Dal confronto tra governo e realtà del territorio è emerso che il Cva è “riconosciuto dalla comunità di Pierantonio come uno spazio pubblico fondamentale, destinato alla vita sociale, culturale e comunitaria a pieno utilizzo delle associazioni del territorio, soprattutto a seguito degli eventi sismici del 9 marzo 2023”. Il terremoto, come è stata ricordato, ha sottratto “tutti gli spazi associativi e ricreativi di questa comunità lasciando il Cva unico luogo dedicato a tali attività”.

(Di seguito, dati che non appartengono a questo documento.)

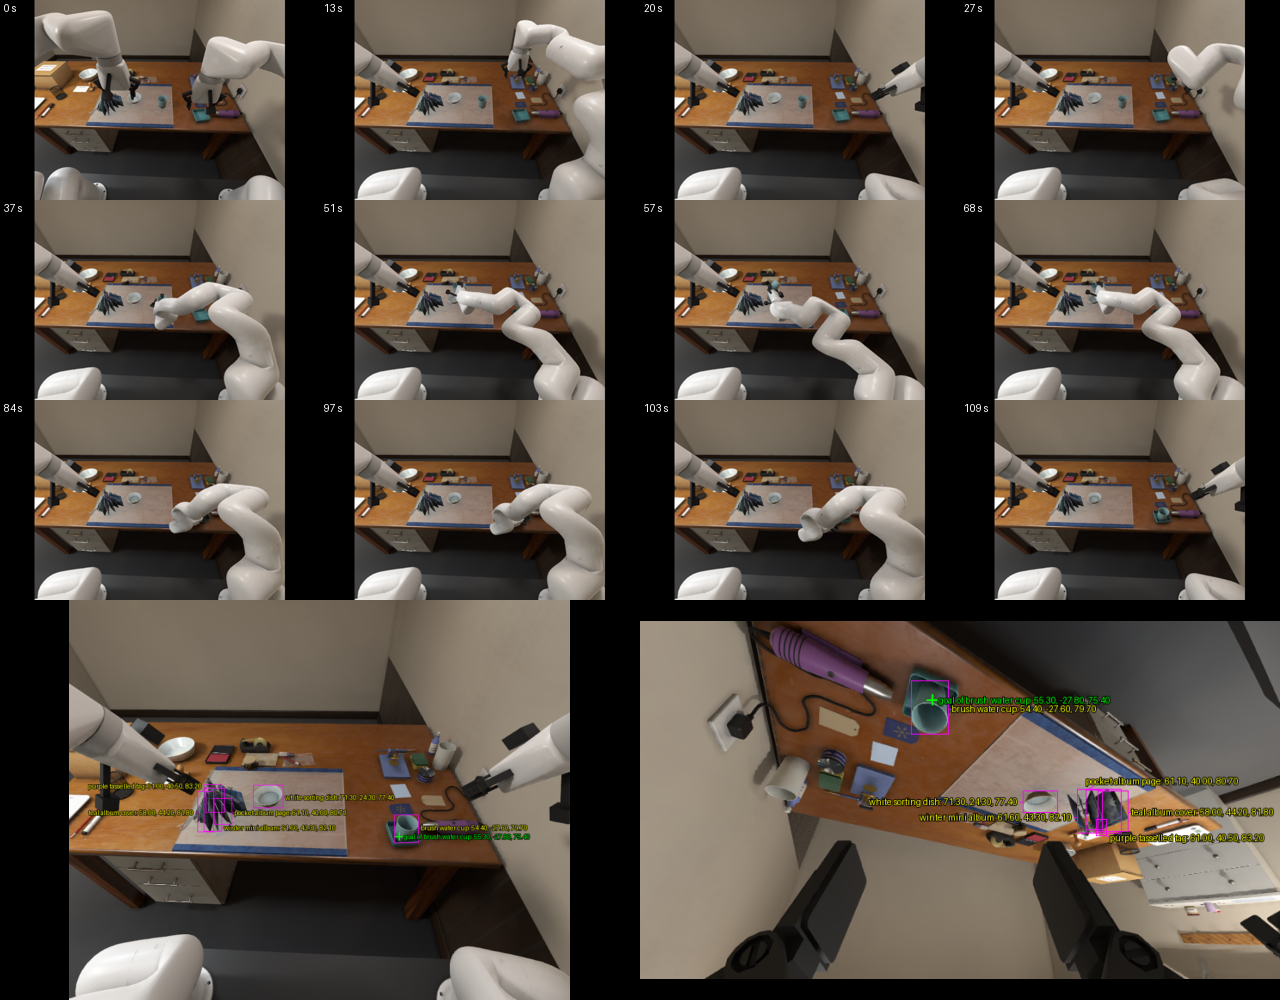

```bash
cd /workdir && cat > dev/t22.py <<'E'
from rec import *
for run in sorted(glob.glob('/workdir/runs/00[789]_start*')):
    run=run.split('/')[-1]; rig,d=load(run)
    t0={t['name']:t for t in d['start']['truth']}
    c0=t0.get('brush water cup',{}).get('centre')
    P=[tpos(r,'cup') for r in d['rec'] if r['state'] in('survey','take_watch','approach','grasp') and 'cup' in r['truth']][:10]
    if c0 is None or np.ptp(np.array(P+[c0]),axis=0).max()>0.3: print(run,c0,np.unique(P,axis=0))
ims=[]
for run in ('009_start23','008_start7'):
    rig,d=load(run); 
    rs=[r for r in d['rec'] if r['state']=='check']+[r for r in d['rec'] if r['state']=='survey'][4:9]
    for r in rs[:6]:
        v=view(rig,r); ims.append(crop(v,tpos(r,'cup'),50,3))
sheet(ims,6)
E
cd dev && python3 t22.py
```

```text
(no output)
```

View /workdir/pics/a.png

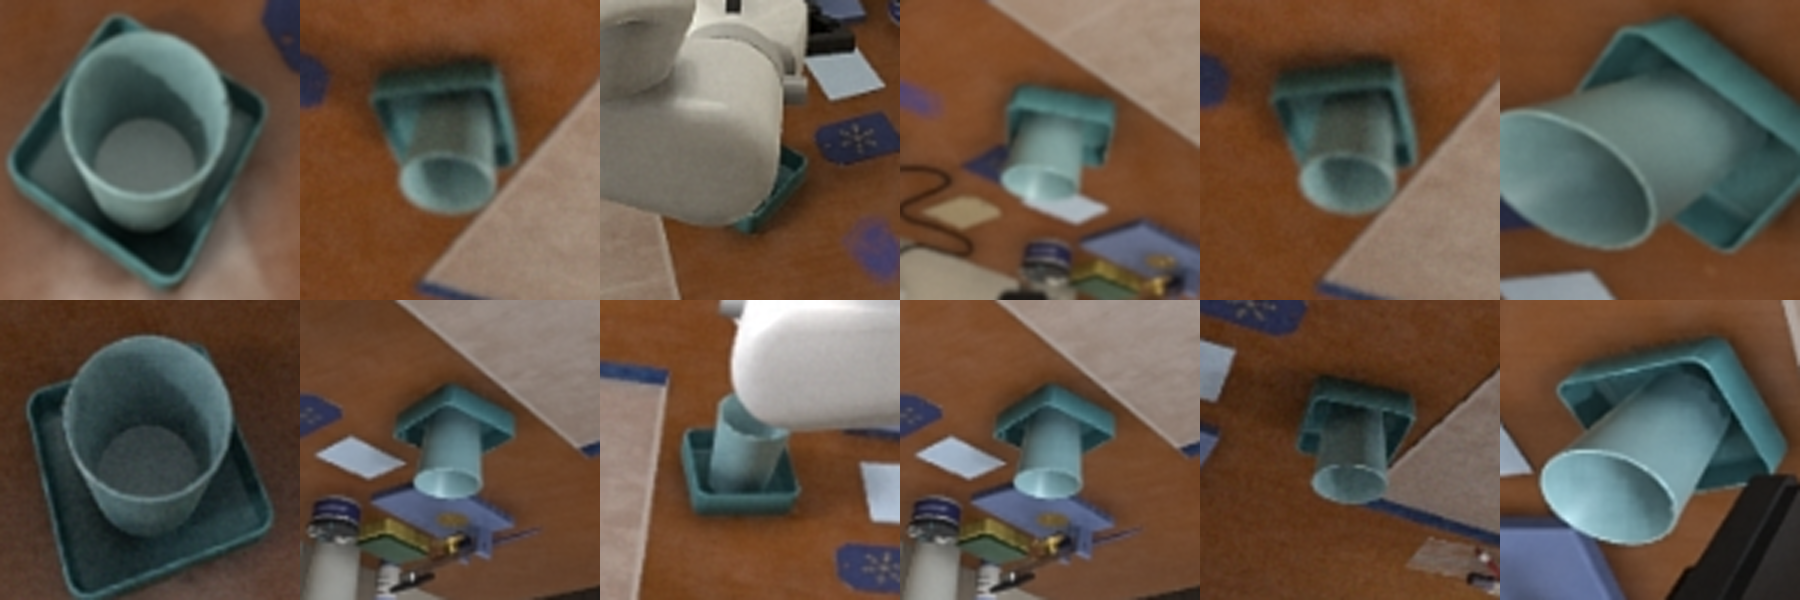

Un’eventuale riconversione della struttura in studio medico, quindi, oltre a incidere “su una funzione essenziale per la comunità”, non risolverebbe “la criticità principale, che resta la carenza di medici di medicina generale”. In paese, inoltre, è “presente un ambulatorio già destinato a tale funzione” e – fa sapere il Comune – il proprietario “ha riconfermato la disponibilità a completarne l’adeguamento qualora necessario”.

Per quanto riguarda l’assistenza territorio, l’amministrazione informa che in seguito alla chiusura dello studio medico, l’Usl ha “confermato il mantenimento del servizio di prelievi e analisi del sangue, che verrà ora garantito a domicilio”.